KamKam 'Kammie' Levaron: An insatiably curious little girl who will probably grow up to own her ship-yards and racing fleet.

Cordie Levaron: KamKam's supportive and befuddled father.

Rachel Levaron: KamKam's supportive and very interested mother.

Bosco and Tieshe: Counter-Spin Rick's favorite war dogs. They have Submind vac-suits, and play fetch with booster-rockets.

Doctor Reginald Querista: Doc's replacement. He hasn't integrated with Submind as much as Doc had, but his once artificial eyes were replaced with Submind duplicates. If the light hits them just right, you can see the tiny gears and multiple lenses. It's a bit disturbing.

A Stone's Throw

Paula designed a new grav sensor that projects the overlay grid directly into the user's eye. It's amazing. Naturally, when Kim asked me to help search local space for one wayward Simon, I selfishly took the opportunity to play with my new toys.

I scanned the rings for about an hour, drifting on ion-thrusters. The tidal forces made interesting patterns behind my eyes, but the spike I saw fly outwards and towards Sol repeated without pattern. I moved closer to investigate, sliding into the stream of ice and watching for another gravity spike.

Simon was standing on a small ball of gravel and dirty snow. He was throwing rocks with the full force of his Submind vac-suit. It's hard to find rocks in Saturn's rings, but there are dense clusters of gravel where the rocks outnumber the dirty snowballs. Judging from the stream of rocks heading toward the sun, he had been at it for hours.

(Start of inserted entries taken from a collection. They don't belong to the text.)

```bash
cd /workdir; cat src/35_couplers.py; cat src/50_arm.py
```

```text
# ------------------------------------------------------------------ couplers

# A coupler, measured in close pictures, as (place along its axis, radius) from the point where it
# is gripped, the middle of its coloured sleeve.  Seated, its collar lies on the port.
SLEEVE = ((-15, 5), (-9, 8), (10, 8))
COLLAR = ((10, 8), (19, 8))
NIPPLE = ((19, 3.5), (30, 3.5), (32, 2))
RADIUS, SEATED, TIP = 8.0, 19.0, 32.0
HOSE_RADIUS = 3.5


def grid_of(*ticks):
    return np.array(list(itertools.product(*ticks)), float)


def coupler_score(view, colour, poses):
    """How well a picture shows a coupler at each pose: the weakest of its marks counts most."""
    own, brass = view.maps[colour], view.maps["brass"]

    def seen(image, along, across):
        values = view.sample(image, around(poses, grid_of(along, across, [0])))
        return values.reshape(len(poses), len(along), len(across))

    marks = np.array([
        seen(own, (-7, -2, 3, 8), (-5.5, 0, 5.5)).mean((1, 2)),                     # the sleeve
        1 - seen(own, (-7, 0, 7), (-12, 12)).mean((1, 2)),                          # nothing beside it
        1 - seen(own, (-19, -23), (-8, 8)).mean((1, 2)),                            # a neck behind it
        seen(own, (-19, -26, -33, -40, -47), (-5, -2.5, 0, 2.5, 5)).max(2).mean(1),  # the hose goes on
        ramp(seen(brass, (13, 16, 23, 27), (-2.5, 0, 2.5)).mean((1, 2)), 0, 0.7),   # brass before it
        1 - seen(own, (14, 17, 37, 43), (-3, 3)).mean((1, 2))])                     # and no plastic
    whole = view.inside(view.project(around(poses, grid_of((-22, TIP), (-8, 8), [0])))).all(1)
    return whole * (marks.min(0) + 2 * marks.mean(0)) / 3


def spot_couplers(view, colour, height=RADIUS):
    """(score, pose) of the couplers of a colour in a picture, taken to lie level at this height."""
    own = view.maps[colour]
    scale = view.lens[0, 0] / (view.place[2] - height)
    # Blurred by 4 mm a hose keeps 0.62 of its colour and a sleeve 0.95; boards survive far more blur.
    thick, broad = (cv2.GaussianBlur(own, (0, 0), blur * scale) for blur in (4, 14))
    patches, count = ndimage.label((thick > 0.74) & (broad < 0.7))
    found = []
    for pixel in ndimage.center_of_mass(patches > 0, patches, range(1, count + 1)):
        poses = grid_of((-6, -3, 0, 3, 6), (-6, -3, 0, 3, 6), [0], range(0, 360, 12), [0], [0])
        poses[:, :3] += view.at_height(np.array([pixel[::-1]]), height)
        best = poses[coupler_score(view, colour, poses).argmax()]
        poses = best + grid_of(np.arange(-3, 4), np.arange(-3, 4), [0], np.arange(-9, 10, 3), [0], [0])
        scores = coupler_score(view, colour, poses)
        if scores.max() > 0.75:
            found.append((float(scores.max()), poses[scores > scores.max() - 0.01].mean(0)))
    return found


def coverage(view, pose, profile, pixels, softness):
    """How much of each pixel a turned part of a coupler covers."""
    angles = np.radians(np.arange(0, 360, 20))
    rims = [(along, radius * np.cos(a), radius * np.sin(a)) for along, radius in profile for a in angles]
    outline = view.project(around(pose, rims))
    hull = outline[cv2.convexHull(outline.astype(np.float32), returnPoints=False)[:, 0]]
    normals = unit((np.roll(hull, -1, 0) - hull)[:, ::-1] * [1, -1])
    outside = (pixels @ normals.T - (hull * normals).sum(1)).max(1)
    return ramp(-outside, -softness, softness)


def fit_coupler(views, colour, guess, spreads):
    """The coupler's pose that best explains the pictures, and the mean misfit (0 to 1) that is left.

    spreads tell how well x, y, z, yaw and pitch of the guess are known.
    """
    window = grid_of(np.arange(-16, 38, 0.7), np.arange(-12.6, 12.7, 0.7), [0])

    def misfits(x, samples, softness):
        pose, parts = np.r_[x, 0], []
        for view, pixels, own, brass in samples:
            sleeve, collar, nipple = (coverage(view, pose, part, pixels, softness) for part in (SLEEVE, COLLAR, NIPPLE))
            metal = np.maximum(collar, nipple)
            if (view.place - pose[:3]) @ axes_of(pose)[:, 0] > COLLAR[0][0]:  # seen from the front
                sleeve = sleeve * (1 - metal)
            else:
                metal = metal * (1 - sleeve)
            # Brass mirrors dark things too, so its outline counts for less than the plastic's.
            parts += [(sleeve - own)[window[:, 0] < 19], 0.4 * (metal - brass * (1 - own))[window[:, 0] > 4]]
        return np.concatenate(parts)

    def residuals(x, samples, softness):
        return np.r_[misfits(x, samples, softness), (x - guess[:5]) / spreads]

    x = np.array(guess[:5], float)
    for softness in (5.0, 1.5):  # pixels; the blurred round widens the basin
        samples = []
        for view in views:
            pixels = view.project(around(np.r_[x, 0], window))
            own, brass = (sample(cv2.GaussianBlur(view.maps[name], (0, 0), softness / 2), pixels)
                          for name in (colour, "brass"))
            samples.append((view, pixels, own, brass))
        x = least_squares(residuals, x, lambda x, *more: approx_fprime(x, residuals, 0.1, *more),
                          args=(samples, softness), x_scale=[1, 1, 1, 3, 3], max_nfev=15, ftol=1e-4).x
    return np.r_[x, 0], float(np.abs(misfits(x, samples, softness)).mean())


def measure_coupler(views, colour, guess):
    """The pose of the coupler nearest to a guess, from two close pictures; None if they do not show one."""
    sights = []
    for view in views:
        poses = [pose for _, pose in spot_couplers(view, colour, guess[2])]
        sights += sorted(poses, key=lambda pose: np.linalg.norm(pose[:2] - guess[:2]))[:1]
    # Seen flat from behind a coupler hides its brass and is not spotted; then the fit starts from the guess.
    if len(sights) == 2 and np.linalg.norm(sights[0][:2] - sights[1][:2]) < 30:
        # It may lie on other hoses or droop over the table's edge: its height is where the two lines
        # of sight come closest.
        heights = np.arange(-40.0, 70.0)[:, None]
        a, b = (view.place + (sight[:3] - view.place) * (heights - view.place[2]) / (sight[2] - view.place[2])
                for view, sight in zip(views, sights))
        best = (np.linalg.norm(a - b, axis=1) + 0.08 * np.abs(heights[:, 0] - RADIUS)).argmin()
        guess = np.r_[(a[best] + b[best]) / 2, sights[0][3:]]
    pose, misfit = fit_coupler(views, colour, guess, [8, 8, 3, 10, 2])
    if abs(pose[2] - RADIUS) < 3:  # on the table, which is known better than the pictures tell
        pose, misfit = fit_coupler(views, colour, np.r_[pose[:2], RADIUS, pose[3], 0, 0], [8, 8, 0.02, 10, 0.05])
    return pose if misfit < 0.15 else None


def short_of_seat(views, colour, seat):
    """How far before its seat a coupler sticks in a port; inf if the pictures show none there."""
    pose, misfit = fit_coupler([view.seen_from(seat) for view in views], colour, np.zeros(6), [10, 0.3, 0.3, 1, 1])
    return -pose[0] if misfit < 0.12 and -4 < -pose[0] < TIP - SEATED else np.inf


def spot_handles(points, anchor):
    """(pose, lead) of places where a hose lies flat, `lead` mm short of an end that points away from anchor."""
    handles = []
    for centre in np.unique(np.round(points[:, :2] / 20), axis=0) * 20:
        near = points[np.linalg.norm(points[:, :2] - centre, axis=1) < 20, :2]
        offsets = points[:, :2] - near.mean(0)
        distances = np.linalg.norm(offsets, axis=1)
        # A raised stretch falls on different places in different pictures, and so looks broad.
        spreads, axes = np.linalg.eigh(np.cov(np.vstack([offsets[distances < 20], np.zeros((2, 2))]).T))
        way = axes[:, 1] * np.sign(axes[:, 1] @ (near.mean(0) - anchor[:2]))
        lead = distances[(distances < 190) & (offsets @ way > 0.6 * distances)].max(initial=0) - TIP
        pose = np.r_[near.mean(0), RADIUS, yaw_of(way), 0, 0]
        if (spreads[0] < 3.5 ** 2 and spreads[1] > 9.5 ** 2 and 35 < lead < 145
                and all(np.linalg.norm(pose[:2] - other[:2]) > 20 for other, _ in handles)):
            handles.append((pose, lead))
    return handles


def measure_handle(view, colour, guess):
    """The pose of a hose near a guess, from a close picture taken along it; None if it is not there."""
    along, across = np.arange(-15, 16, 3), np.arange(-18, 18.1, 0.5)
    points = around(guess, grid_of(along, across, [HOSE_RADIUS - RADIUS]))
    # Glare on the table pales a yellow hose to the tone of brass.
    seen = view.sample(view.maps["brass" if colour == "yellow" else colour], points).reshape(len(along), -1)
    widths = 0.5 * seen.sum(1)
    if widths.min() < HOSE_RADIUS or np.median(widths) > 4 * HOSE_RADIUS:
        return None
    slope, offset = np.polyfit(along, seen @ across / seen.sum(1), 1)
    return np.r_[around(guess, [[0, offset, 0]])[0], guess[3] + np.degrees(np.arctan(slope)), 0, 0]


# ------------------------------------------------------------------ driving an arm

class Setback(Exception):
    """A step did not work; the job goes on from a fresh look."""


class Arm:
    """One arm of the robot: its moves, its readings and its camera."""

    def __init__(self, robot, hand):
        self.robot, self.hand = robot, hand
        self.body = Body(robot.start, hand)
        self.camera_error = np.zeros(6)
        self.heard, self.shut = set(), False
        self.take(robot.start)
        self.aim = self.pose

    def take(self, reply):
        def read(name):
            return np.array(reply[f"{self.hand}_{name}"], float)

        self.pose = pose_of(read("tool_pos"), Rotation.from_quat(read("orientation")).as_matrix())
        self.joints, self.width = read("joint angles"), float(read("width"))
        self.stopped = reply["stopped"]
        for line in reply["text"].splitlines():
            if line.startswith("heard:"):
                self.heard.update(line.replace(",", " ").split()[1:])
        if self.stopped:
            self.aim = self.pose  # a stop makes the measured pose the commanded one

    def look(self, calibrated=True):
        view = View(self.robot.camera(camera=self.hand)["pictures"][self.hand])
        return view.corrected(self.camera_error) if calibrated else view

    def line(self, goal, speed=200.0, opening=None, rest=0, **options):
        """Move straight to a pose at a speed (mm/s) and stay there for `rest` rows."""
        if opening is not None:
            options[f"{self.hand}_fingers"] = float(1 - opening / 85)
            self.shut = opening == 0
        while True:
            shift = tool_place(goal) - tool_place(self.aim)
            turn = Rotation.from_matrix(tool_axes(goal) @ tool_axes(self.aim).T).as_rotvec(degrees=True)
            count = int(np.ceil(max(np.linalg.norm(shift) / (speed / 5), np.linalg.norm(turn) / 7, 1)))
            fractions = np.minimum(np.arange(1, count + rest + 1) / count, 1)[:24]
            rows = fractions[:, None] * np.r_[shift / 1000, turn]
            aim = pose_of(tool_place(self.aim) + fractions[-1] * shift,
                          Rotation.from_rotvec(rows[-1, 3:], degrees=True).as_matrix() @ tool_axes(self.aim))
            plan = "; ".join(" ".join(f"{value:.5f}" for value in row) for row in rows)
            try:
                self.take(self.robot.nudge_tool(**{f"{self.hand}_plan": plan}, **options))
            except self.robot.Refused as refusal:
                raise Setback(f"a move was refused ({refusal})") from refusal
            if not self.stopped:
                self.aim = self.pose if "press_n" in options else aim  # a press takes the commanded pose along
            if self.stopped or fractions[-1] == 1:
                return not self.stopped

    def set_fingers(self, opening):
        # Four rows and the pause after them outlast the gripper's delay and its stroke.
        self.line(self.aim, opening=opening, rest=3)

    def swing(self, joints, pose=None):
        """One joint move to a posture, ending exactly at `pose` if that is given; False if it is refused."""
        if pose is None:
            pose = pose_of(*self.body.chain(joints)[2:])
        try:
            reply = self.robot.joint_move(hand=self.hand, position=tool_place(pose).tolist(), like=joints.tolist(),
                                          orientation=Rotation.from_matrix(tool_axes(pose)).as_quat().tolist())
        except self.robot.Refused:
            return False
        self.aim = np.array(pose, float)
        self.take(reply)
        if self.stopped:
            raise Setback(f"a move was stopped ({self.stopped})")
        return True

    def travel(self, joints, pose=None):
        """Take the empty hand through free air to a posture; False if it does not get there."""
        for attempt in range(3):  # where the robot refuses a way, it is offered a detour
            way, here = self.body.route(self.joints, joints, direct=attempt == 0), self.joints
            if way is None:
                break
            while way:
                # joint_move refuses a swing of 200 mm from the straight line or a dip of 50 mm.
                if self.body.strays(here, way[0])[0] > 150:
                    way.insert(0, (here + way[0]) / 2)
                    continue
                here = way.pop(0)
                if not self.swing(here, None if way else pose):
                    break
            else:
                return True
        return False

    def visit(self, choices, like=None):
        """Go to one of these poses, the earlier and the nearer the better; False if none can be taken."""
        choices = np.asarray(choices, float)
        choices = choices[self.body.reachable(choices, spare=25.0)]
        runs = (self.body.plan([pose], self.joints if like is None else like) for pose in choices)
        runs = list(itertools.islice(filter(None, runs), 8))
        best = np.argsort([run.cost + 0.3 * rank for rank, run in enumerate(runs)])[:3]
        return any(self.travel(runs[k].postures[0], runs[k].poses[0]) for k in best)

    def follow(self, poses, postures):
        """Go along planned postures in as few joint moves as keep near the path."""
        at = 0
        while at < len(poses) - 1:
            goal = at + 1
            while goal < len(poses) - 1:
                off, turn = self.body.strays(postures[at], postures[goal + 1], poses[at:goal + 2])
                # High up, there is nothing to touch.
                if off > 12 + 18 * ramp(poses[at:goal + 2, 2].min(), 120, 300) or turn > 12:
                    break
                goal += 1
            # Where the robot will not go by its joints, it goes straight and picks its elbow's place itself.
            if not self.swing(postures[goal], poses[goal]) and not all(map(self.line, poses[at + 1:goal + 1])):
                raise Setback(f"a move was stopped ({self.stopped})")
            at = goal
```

"What's you doing, Simon?" I asked.

"I'm spitting at Earth."

"Um?" I asked, a bit confused.

"Stupid bastards," Simon said, and threw a rock. He watched it fly for a moment and then reached down to pick up another one. Then he ran a med-scan with his suit glove and muttered something about the Clee.

"Rick is going to drop one of those hyper-bombs on Earth's arctic ship-yards," Simon said, studying the rock.

"Only if they ally with Mars in the upcoming conflict," I said. "And Rick might be a bastard, but he's not stupid."

"Not Rick," Simon said, throwing the rock. "Earth. Stupid, arrogant, soft and fleshy Earth. And the bastards who run the place."

"Oh," I said. "So you are throwing rocks at them?"

Simon snorted and picked up another rock. "Wishing I could go back in time a few hundred years and send these Clee Submind pods into Earth's atmosphere before any of us were born."

"I'd rather you didn't." I said. "I like me just the way I am."

Simon looked at me for a moment and said, "What do you want, Mr. Jackson? I was having a nice cathartic fantasy, and you gotta come around and inject reality. Always with the reality."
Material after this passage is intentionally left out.